Weyl groups (experimental features)

FPGroup(W::WeylGroup) -> FPGroup
fp_group(W::WeylGroup) -> FPGroup

Construct a group of type FPGroup that is isomorphic to W.

If one needs the isomorphism then isomorphism(::Type{FPGroup}, W::WeylGroup) can be used instead.

isomorphism(::Type{FPGroup}, W::WeylGroup) -> Map{WeylGroup, FPGroup}

Return an isomorphism from W to a group H of type FPGroup.

H will be the quotient of a free group with the same rank as W, where we have the natural 1-to-1 correspondence of generators, modulo the Coxeter relations of W.

Isomorphisms are cached in W, subsequent calls of isomorphism(FPGroup, W) yield identical results.

If only the image of such an isomorphism is needed, use fp_group(W).

PermGroup(W::WeylGroup) -> PermGroup
permutation_group(W::WeylGroup) -> PermGroup

Construct a group of type PermGroup that is isomorphic to W.

If one needs the isomorphism then isomorphism(::Type{PermGroup}, W::WeylGroup) can be used instead.

isomorphism(::Type{PermGroup}, W::WeylGroup) -> Map{WeylGroup, PermGroup}

Return an isomorphism from W to a group H of type PermGroup. An exception is thrown if no such isomorphism exists.

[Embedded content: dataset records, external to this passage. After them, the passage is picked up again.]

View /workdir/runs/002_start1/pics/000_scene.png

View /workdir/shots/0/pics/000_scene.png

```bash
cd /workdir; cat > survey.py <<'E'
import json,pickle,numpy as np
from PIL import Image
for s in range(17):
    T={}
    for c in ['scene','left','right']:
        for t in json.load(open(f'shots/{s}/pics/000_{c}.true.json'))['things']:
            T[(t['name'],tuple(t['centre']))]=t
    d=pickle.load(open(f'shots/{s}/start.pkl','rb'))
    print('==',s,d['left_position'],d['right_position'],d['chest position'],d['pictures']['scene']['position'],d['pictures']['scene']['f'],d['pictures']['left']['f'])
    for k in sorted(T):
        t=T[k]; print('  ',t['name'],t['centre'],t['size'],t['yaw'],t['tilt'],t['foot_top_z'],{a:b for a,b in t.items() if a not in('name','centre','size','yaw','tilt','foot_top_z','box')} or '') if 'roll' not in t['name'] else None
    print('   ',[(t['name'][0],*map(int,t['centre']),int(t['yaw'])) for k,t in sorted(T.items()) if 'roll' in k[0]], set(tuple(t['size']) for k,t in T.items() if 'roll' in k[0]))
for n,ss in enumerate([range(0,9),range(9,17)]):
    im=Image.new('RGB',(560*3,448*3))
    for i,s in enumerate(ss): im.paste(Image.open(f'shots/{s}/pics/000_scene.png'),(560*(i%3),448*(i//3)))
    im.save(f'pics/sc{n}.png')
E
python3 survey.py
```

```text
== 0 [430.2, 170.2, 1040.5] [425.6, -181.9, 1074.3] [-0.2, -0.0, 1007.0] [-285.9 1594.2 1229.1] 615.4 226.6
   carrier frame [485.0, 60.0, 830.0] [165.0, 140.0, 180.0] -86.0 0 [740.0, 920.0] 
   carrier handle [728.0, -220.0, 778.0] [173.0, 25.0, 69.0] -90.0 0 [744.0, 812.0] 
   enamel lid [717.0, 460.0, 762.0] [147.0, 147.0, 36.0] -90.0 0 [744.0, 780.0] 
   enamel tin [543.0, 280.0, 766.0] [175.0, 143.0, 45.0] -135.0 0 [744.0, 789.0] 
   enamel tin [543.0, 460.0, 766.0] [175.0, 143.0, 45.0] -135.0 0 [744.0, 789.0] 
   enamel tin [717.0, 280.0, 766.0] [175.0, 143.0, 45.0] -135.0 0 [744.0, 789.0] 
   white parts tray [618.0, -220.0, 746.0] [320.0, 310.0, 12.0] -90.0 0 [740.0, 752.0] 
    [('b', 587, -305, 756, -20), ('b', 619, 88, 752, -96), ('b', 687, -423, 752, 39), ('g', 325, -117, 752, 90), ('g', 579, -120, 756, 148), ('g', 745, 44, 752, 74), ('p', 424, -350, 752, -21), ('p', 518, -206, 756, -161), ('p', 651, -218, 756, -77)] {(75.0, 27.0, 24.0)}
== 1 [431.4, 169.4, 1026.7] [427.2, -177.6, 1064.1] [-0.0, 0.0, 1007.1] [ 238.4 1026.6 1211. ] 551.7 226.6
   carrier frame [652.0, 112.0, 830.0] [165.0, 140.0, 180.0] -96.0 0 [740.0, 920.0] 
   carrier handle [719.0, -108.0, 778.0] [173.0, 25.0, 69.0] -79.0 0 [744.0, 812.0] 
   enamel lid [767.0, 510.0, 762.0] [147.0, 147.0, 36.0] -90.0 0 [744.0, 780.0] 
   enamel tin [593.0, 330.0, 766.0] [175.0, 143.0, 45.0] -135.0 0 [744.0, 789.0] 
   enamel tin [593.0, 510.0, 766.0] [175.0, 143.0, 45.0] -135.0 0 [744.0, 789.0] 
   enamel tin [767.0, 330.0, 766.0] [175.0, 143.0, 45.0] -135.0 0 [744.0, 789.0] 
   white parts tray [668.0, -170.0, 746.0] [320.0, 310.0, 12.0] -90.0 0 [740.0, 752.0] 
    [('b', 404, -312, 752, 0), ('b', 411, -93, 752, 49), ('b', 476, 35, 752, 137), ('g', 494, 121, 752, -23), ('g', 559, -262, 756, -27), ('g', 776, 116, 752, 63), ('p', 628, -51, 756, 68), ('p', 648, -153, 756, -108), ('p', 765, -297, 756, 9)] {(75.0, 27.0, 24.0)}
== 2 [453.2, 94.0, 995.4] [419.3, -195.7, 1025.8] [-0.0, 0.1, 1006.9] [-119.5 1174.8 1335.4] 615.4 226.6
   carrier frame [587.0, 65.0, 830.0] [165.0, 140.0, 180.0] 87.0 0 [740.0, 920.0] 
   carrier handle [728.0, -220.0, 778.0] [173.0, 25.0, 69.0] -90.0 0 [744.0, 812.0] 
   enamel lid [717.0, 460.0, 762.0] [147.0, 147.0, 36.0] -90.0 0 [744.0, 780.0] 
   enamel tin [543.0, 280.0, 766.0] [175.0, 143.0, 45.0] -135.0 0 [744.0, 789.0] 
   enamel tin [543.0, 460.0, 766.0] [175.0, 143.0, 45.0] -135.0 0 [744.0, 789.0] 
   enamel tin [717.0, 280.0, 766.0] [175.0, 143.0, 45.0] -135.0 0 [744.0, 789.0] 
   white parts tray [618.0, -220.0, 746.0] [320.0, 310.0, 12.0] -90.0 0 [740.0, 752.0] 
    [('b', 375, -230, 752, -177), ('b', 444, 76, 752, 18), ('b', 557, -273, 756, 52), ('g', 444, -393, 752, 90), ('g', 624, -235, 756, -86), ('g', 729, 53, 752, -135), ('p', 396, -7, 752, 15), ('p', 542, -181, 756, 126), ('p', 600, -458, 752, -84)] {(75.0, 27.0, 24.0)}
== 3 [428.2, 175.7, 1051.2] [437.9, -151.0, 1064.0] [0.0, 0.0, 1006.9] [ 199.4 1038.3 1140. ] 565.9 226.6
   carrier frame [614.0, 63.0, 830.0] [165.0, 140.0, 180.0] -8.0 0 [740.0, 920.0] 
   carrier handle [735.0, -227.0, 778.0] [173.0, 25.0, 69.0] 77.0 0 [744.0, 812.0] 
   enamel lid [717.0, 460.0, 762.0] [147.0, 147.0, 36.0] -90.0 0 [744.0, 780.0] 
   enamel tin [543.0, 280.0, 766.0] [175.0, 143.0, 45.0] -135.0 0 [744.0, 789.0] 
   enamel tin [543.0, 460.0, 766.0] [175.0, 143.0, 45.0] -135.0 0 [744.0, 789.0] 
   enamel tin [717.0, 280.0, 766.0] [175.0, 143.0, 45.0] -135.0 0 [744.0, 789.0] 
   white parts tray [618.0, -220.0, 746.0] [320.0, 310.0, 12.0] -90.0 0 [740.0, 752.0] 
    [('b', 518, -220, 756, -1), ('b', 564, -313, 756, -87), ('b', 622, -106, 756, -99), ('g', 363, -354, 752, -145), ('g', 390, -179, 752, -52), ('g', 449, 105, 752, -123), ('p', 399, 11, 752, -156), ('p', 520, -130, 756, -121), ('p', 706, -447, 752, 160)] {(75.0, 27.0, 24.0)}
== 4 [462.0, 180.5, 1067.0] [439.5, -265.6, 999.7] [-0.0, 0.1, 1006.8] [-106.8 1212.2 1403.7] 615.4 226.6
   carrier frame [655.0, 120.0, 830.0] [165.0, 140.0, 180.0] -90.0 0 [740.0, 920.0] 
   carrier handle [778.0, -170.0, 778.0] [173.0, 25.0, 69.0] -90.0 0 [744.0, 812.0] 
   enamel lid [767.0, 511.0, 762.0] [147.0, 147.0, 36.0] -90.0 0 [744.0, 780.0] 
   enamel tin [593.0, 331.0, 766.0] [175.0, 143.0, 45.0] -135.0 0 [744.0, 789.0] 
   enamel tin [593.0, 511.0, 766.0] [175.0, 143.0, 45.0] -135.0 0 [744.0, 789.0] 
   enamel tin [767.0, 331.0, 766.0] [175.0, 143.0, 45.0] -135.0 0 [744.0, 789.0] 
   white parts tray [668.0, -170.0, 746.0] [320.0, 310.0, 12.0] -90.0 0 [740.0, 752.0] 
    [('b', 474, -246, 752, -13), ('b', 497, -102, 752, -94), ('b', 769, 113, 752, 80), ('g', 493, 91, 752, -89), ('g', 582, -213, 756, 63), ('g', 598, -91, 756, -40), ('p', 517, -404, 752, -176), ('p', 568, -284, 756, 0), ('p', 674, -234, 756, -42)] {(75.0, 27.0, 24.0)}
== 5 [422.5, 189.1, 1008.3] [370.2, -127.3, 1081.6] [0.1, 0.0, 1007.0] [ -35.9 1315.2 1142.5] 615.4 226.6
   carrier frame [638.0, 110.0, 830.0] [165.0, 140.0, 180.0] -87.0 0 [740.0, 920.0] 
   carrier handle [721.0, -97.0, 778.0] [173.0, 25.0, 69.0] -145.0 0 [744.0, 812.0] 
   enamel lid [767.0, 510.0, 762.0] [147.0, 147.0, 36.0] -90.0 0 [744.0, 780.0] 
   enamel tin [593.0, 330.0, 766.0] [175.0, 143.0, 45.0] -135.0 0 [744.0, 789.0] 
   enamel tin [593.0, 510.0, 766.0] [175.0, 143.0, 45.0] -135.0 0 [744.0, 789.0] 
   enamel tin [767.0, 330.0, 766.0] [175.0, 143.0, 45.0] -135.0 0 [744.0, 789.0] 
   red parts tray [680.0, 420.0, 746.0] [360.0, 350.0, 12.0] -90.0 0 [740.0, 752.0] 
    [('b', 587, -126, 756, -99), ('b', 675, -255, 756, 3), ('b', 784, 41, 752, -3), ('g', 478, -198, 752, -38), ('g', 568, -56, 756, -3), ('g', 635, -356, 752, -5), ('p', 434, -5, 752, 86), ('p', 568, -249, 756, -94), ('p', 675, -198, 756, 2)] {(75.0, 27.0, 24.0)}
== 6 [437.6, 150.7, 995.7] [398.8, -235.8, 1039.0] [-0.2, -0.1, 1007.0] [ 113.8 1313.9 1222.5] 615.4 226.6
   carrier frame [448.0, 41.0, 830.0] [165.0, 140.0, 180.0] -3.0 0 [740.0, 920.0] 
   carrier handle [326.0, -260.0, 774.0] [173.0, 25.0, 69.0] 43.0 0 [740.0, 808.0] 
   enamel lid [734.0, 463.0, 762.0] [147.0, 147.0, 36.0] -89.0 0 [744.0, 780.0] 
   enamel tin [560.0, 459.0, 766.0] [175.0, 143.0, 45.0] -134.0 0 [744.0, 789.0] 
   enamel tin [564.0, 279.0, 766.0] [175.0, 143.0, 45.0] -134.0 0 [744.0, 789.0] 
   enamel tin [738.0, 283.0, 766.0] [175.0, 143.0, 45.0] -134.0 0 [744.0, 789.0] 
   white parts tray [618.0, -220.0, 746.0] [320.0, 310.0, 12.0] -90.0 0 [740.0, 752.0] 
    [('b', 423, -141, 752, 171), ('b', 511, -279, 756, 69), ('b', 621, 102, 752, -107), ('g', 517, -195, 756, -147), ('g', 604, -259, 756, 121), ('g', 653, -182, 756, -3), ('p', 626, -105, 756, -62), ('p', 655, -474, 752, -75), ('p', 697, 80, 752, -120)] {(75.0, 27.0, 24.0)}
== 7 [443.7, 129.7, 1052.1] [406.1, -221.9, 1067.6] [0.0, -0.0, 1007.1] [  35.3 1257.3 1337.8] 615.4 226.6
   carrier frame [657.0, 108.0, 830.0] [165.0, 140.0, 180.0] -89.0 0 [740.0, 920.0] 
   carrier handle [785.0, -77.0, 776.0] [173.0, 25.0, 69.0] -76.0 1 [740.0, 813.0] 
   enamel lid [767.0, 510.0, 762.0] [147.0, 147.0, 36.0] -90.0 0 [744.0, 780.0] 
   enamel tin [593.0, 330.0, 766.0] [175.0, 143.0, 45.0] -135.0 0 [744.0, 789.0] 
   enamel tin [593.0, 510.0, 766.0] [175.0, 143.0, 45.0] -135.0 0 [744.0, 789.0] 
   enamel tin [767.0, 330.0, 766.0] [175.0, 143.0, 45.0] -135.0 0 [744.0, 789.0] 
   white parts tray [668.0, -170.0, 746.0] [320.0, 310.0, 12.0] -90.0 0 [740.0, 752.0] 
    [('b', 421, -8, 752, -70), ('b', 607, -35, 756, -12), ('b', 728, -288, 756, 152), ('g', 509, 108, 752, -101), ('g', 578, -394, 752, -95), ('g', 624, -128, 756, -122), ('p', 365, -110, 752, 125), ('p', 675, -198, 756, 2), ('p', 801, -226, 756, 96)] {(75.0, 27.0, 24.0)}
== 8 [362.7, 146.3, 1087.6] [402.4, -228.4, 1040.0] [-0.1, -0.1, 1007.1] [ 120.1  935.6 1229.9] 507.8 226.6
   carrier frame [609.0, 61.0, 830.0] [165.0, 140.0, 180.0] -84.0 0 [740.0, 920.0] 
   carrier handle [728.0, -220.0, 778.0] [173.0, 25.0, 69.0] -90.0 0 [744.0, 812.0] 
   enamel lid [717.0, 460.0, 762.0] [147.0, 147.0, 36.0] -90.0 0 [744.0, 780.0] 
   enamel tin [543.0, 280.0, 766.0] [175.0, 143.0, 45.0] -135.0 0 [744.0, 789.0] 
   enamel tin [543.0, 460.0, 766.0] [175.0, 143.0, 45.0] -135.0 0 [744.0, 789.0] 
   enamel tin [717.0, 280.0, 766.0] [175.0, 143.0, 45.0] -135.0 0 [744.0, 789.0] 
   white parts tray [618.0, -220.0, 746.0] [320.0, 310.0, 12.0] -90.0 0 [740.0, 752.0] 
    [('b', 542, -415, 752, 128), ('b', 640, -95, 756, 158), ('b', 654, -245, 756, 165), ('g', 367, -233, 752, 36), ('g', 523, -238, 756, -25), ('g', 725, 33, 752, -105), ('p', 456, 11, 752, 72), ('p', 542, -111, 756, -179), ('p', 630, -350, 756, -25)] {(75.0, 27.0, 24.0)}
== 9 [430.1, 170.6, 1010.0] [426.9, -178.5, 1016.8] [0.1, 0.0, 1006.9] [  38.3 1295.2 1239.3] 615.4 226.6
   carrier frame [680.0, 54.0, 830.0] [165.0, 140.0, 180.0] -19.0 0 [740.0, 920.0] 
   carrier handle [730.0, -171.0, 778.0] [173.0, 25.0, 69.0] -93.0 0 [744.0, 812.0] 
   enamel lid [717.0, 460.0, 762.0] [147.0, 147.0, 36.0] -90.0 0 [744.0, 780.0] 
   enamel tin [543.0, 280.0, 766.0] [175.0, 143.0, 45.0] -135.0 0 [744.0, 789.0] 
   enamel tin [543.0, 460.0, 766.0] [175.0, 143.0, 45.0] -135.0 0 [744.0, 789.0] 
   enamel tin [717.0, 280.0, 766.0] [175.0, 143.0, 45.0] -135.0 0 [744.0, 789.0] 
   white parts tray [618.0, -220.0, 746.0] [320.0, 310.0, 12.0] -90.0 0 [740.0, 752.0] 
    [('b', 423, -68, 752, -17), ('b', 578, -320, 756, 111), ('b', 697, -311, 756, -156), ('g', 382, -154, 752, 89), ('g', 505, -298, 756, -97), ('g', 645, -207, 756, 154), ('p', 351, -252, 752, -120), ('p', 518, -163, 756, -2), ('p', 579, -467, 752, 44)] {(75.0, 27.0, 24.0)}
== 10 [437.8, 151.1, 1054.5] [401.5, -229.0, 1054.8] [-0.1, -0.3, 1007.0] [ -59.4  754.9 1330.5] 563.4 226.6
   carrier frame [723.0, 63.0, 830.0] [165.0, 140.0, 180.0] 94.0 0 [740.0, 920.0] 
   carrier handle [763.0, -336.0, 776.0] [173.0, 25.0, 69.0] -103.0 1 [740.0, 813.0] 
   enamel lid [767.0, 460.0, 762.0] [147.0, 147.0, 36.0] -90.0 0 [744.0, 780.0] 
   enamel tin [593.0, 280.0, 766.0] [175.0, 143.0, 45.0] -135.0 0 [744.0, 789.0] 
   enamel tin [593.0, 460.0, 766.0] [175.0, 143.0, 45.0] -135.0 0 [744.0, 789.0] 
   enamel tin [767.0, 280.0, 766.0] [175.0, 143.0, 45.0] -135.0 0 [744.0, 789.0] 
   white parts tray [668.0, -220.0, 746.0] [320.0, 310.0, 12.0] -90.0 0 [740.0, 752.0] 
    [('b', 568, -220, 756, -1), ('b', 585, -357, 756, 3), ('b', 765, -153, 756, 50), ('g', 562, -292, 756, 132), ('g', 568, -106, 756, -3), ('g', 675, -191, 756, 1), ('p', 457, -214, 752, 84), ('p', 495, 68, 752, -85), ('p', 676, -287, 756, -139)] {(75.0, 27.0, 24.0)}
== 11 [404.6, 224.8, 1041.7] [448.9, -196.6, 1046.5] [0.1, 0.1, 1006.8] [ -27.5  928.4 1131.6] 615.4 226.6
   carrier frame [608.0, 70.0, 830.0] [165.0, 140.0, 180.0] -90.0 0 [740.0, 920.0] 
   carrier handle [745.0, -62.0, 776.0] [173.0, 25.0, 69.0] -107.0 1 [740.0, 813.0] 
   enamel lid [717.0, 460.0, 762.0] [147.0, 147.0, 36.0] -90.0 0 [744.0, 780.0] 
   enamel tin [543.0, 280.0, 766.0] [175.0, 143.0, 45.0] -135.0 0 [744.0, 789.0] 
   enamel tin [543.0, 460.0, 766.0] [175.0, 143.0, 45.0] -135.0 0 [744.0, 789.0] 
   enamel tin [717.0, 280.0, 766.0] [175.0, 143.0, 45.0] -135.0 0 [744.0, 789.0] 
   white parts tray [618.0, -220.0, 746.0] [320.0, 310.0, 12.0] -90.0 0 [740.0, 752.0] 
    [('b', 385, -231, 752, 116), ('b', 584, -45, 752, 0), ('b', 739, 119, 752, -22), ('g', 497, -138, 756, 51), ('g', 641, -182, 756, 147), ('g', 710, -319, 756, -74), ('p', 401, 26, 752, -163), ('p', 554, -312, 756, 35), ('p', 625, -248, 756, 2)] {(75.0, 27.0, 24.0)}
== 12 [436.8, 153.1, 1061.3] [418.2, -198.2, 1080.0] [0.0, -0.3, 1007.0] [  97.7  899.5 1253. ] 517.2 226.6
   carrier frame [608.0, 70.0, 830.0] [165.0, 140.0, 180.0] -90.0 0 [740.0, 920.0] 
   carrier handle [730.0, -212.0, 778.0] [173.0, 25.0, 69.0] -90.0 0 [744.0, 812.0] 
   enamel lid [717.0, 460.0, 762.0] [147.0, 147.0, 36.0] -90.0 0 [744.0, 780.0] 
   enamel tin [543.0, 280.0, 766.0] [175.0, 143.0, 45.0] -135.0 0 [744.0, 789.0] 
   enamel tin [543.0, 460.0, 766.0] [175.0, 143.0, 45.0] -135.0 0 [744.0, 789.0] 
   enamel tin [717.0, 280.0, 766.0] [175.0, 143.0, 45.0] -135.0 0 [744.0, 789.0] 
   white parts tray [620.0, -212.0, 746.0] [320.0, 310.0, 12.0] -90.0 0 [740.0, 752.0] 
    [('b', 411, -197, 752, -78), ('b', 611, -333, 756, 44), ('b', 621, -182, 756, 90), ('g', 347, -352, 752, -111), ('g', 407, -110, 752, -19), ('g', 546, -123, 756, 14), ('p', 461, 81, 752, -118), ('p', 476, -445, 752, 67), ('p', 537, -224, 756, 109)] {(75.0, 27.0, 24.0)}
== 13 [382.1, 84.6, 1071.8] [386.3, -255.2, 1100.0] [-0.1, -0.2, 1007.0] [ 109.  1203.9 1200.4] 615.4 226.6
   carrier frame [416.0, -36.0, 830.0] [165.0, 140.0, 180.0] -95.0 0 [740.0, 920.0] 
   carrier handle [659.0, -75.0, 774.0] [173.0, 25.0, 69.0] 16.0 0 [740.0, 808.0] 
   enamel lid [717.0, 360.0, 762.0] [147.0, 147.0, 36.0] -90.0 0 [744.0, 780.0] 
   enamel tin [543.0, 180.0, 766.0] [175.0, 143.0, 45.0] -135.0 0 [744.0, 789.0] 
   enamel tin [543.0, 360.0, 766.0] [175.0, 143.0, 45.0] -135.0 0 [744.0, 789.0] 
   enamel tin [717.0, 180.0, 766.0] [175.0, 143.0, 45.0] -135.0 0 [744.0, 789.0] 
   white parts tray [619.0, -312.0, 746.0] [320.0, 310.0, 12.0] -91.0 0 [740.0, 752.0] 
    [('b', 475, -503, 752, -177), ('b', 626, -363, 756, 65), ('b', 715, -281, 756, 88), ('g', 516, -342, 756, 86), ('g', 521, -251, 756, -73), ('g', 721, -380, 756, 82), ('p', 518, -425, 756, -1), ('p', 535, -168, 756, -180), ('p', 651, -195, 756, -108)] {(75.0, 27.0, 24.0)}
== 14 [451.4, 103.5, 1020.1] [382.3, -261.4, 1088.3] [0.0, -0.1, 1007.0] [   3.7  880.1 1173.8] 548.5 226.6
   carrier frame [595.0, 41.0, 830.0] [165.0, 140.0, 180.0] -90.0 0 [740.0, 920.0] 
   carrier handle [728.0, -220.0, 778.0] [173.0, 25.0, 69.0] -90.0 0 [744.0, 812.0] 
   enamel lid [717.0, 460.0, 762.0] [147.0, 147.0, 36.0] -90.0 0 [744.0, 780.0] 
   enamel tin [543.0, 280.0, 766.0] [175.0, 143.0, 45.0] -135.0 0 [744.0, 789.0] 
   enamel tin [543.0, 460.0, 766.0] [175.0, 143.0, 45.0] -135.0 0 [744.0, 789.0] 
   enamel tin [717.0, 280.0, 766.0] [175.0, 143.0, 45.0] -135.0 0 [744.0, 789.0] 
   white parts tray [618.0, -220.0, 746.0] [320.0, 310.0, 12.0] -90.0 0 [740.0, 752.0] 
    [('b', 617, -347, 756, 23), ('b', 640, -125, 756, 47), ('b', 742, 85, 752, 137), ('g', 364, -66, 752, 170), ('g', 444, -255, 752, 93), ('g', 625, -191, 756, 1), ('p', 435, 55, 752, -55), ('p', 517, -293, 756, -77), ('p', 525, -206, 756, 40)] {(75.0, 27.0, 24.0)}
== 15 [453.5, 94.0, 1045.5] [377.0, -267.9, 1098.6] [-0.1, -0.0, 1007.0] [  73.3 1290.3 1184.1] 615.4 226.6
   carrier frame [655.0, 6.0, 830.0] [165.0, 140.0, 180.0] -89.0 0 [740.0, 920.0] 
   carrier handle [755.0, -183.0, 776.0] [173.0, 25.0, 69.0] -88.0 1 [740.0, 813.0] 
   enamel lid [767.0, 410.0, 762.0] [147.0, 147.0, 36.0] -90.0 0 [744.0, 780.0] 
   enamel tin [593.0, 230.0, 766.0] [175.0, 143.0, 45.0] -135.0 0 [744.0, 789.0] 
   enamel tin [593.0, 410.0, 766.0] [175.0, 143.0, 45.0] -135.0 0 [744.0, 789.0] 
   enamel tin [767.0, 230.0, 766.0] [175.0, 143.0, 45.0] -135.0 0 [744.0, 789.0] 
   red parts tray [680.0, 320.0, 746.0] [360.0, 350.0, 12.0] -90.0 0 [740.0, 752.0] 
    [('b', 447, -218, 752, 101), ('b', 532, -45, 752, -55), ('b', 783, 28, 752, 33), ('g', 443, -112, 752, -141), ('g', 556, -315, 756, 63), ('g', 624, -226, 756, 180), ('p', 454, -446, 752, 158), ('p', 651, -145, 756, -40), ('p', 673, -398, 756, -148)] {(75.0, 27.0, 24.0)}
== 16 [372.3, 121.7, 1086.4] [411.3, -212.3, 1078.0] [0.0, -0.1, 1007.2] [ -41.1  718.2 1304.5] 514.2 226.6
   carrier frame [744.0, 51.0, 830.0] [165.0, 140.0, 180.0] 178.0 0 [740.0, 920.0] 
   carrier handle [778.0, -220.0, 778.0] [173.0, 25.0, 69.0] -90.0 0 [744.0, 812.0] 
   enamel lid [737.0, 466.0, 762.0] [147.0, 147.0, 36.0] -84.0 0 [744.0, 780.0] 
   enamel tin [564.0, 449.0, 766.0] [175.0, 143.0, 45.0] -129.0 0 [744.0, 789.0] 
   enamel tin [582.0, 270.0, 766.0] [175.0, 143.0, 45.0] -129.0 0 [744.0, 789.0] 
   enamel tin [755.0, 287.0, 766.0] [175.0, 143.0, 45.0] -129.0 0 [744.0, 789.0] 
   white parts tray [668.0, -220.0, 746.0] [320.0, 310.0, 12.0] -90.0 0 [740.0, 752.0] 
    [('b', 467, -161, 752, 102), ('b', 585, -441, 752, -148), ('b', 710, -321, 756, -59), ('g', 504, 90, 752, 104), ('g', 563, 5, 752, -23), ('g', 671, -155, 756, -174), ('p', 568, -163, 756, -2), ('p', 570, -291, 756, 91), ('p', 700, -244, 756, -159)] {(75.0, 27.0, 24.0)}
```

The generators of H are in the natural 1-1 correspondence with the generators of W.

If the type of W is irreducible and not $E_6$ or $E_7$, then the degree of H is optimal. See [Sau14] for the optimal permutation degrees of Weyl groups.

Isomorphisms are cached in W, subsequent calls of isomorphism(PermGroup, W) yield identical results.

If only the image of such an isomorphism is needed, use permutation_group(W).